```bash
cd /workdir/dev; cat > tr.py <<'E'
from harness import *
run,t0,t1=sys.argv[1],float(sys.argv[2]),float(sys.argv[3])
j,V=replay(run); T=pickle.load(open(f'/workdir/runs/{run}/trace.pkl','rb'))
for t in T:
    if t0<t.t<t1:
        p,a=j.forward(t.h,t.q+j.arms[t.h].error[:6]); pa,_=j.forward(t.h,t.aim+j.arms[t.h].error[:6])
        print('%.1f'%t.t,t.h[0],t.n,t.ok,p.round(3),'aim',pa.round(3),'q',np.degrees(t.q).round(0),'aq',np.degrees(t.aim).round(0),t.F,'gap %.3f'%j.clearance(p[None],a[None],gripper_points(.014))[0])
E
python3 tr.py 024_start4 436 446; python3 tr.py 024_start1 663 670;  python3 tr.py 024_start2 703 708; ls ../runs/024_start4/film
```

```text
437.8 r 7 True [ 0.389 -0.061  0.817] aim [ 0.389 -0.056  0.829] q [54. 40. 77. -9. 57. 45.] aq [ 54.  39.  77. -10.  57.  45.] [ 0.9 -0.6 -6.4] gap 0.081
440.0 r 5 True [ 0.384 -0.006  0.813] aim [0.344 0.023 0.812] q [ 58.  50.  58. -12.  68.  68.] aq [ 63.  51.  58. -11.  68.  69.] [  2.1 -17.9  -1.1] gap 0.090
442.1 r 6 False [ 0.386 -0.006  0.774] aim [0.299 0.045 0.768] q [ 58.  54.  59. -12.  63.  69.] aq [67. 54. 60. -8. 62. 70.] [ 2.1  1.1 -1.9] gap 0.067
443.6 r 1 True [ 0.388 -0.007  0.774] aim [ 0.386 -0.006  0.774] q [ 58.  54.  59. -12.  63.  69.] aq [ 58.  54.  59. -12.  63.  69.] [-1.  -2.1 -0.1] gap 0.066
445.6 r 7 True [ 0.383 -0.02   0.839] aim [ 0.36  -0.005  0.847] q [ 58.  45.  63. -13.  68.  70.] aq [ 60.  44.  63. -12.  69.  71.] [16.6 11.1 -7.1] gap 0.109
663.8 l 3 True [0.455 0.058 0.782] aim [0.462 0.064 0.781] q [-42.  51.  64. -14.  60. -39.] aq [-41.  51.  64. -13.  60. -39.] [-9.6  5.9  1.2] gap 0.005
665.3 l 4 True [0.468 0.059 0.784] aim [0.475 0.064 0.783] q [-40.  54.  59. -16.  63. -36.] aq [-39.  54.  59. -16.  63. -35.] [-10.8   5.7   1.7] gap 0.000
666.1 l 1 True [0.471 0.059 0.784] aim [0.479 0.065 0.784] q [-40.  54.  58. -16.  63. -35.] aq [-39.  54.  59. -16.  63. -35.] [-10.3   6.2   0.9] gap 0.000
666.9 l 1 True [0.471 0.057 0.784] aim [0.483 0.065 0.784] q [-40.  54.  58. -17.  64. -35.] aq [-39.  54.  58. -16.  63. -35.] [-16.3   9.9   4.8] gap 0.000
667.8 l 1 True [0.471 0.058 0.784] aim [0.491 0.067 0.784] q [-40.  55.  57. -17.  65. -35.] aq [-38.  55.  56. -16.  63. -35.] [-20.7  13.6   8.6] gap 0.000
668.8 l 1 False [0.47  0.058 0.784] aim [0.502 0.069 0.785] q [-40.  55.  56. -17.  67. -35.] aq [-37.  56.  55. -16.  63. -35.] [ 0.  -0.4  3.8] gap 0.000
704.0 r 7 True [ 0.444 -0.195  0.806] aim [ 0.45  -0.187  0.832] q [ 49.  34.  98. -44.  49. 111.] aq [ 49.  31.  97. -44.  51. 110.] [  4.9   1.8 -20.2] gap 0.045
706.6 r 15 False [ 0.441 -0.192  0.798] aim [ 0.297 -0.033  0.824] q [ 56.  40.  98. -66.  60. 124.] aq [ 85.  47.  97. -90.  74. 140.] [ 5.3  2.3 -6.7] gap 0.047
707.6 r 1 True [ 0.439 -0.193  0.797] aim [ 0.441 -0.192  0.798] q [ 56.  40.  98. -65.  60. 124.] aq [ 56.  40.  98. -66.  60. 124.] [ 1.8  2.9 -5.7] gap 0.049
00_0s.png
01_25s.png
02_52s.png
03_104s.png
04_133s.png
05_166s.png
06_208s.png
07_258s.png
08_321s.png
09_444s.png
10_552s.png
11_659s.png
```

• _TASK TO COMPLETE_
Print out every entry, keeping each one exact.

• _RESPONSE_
```bash
cd /workdir/dev; cat > tr.py <<'E'
from harness import *
run,t0,t1=sys.argv[1],float(sys.argv[2]),float(sys.argv[3])
j,V=replay(run); T=pickle.load(open(f'/workdir/runs/{run}/trace.pkl','rb'))
for t in T:
    if t0<t.t<t1:
        p,a=j.forward(t.h,t.q+j.arms[t.h].error[:6]); pa,_=j.forward(t.h,t.aim+j.arms[t.h].error[:6])
        print('%.1f'%t.t,t.h[0],t.n,t.ok,p.round(3),'aim',pa.round(3),'q',np.degrees(t.q).round(0),'aq',np.degrees(t.aim).round(0),t.F,'gap %.3f'%j.clearance(p[None],a[None],gripper_points(.014))[0])
E
python3 tr.py 024_start4 436 446; python3 tr.py 024_start1 663 670;  python3 tr.py 024_start2 703 708; ls ../runs/024_start4/film
```

```text
437.8 r 7 True [ 0.389 -0.061  0.817] aim [ 0.389 -0.056  0.829] q [54. 40. 77. -9. 57. 45.] aq [ 54.  39.  77. -10.  57.  45.] [ 0.9 -0.6 -6.4] gap 0.081
440.0 r 5 True [ 0.384 -0.006  0.813] aim [0.344 0.023 0.812] q [ 58.  50.  58. -12.  68.  68.] aq [ 63.  51.  58. -11.  68.  69.] [  2.1 -17.9  -1.1] gap 0.090
442.1 r 6 False [ 0.386 -0.006  0.774] aim [0.299 0.045 0.768] q [ 58.  54.  59. -12.  63.  69.] aq [67. 54. 60. -8. 62. 70.] [ 2.1  1.1 -1.9] gap 0.067
443.6 r 1 True [ 0.388 -0.007  0.774] aim [ 0.386 -0.006  0.774] q [ 58.  54.  59. -12.  63.  69.] aq [ 58.  54.  59. -12.  63.  69.] [-1.  -2.1 -0.1] gap 0.066
445.6 r 7 True [ 0.383 -0.02   0.839] aim [ 0.36  -0.005  0.847] q [ 58.  45.  63. -13.  68.  70.] aq [ 60.  44.  63. -12.  69.  71.] [16.6 11.1 -7.1] gap 0.109
663.8 l 3 True [0.455 0.058 0.782] aim [0.462 0.064 0.781] q [-42.  51.  64. -14.  60. -39.] aq [-41.  51.  64. -13.  60. -39.] [-9.6  5.9  1.2] gap 0.005
665.3 l 4 True [0.468 0.059 0.784] aim [0.475 0.064 0.783] q [-40.  54.  59. -16.  63. -36.] aq [-39.  54.  59. -16.  63. -35.] [-10.8   5.7   1.7] gap 0.000
666.1 l 1 True [0.471 0.059 0.784] aim [0.479 0.065 0.784] q [-40.  54.  58. -16.  63. -35.] aq [-39.  54.  59. -16.  63. -35.] [-10.3   6.2   0.9] gap 0.000
666.9 l 1 True [0.471 0.057 0.784] aim [0.483 0.065 0.784] q [-40.  54.  58. -17.  64. -35.] aq [-39.  54.  58. -16.  63. -35.] [-16.3   9.9   4.8] gap 0.000
667.8 l 1 True [0.471 0.058 0.784] aim [0.491 0.067 0.784] q [-40.  55.  57. -17.  65. -35.] aq [-38.  55.  56. -16.  63. -35.] [-20.7  13.6   8.6] gap 0.000
668.8 l 1 False [0.47  0.058 0.784] aim [0.502 0.069 0.785] q [-40.  55.  56. -17.  67. -35.] aq [-37.  56.  55. -16.  63. -35.] [ 0.  -0.4  3.8] gap 0.000
704.0 r 7 True [ 0.444 -0.195  0.806] aim [ 0.45  -0.187  0.832] q [ 49.  34.  98. -44.  49. 111.] aq [ 49.  31.  97. -44.  51. 110.] [  4.9   1.8 -20.2] gap 0.045
706.6 r 15 False [ 0.441 -0.192  0.798] aim [ 0.297 -0.033  0.824] q [ 56.  40.  98. -66.  60. 124.] aq [ 85.  47.  97. -90.  74. 140.] [ 5.3  2.3 -6.7] gap 0.047
707.6 r 1 True [ 0.439 -0.193  0.797] aim [ 0.441 -0.192  0.798] q [ 56.  40.  98. -65.  60. 124.] aq [ 56.  40.  98. -66.  60. 124.] [ 1.8  2.9 -5.7] gap 0.049
00_0s.png
01_25s.png
02_52s.png
03_104s.png
04_133s.png
05_166s.png
06_208s.png
07_258s.png
08_321s.png
09_444s.png
10_552s.png
11_659s.png
```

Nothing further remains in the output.